Ota-dono Nyobo Gohenji NICHIREN DAISHONI
Unique is the adjective which most accurately characterizes almost every aspect of Kumarajiva’s life his parentage, birth, journeys, education, imprisonment, work and old age. He combined a universal appreciation of truth wherever he found it, a generous tolerance for diverse points of view and a one-pointed dedication to his self-chosen task. Whilst buddhavachana, the word of Buddha, was transmitted to China by a constellation of brilliant monks and teachers, every generation since Kumarajiva has acknowledged him to be without equal. His influence was felt in almost every Buddhist school of thought in China and leaped across the Yellow Sea to work its magic in Japan. Yet he strove to keep his work free from all personal bias and polemical judgements. He neither offered doctrines of his own nor made claims about his special insight, but sought only to be a true disciple of Buddha, a pure mirror of transmission to those who spoke the Chinese tongue.

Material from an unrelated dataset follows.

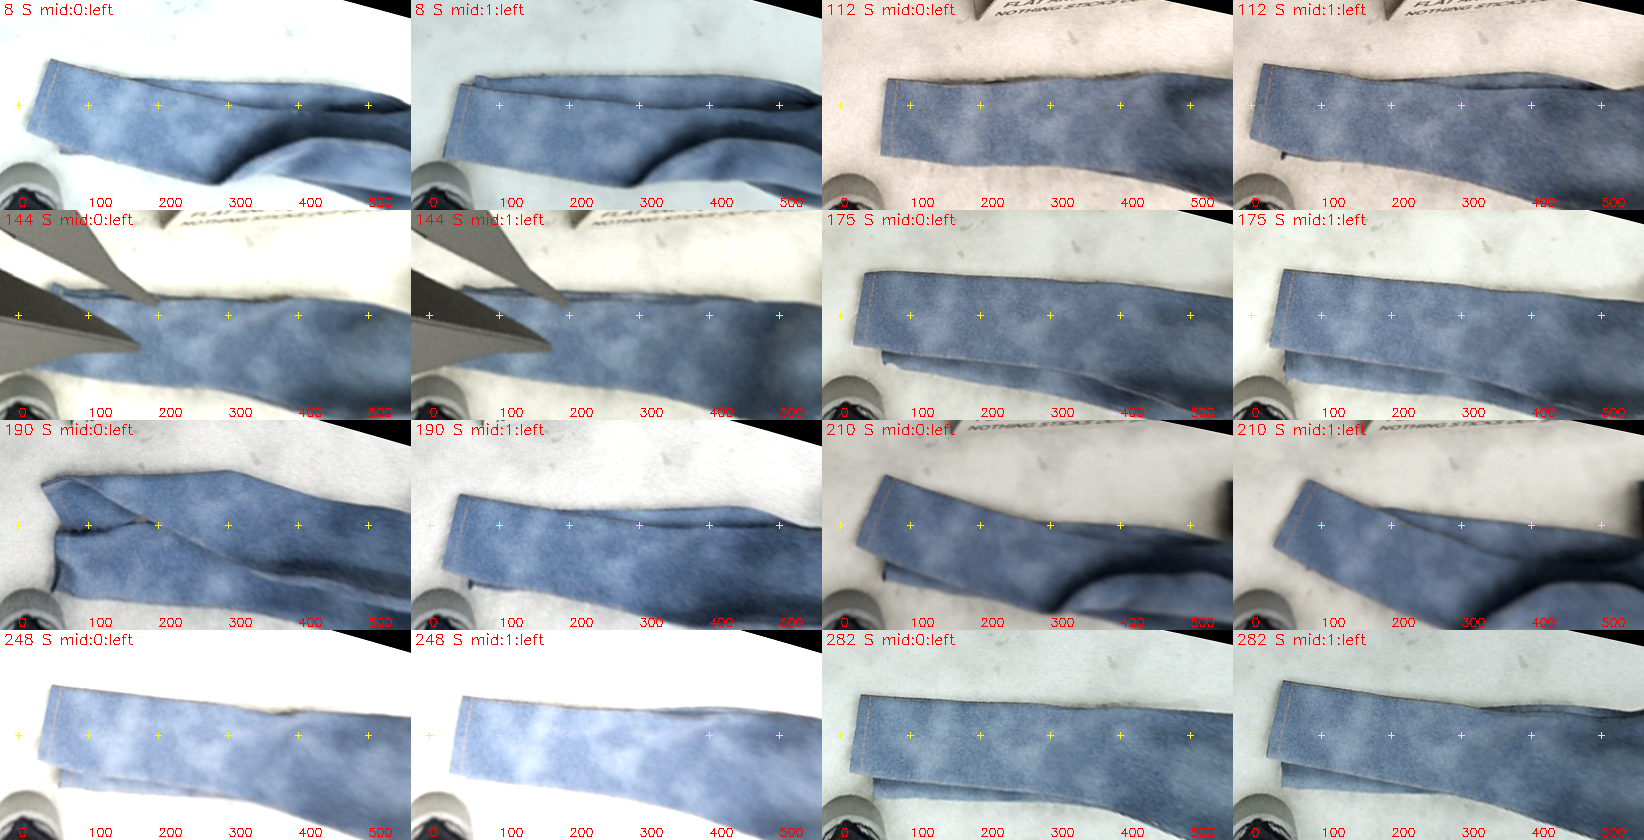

Kumarajiva’s father, Kumarayana, was descended from an honourable line of prime ministers of a kingdom in Kashmir. Though Kumarayana was expected to become prime minister after his father, he renounced his hereditary claim and became a Buddhist monk. Eventually, he set out along the silk route which threaded its way across the mighty Pamirs and into the Takla Makan Desert and Central Asia. Following the northern route, he came in time to the devoutly Buddhist kingdom of Kucha on the northern rim of the great Tarim River basin. The Kuchan king either knew of Kumarayana by reputation or showed a shrewd perception of human nature, for he welcomed the traveller warmly and at once made him a trusted adviser. Soon he was elevated to kuo-shih, Teacher of the Nation, a privileged position which entailed political and cultural duties as well as religious functions. …
Jivaka, the king’s younger sister, had a grace, wit and will fully matched by an exceptional intelligence. It was said that she had only to glance at a written passage to comprehend it, and only to hear something once to repeat it from memory. She had politely rejected a number of eligible suitors from neighbouring kingdoms, but when she saw Kumarayana she expressed the desire to become his wife. The king was delighted and insisted that Kumarayana accept the proposal. Even though he was a monk, he bowed to the wishes of this generous and devout monarch.
When their son was born around C.E. 344, Kumarayana and Jivaka each gave a part of their names to him and called him Kumarajiva. As if an occult design of invisible Nature had become manifest, hardly had the remarkable child turned six before Jivaka received permission from her husband to become a Buddhist nun. By that time Kumarajiva had already learnt the vast literature of the Abhidharma by heart, understood it and entered the Sangha. Kumarajiva’s mother clearly recognized the penetrating intelligence of her son and was determined to give him the best available philosophical and spiritual training. When he was nine years old, mother and son undertook the arduous journey to India, eventually reaching the Kashmiri kingdom known to the Chinese as Chi-pin, which was probably his father’s native home. Bandhudatta, a renowned Buddhist teacher and cousin of the king, instructed Kumarajiva in the agamas (the nikayas of the Theravadin tradition). During the next two years Kumarajiva mastered these texts and was honoured by the king. Once he defeated several non-Buddhist teachers in a debate held before the ruler, and from this moment his reputation preceded him wherever he travelled. In addition to learning the scriptures and treatises of the Sarvastivadin school, Kumarajiva seized the opportunity afforded by his presence in India to study medicine, astronomy and astrology, exegetical and hermeneutical methods of exposition, logic and the applied sciences.
By the time Kumarajiva was twelve, he and his mother set out on the journey back to Kucha. The pace was leisurely, for every kingdom and principality along the way fêted and honoured him, and several urged him to take up residence as a teacher and adviser. As he was making his way through the mountains of the Yueh-chih region, he met an arhat who volunteered a prediction to his mother:
You must watch over and protect this novice. If by the time he reaches the age of thirty-five he has not abandoned the rules of religious discipline, he will become a great propagator of buddhadharma, enlightening countless people, and he will be the equal of Upagupta.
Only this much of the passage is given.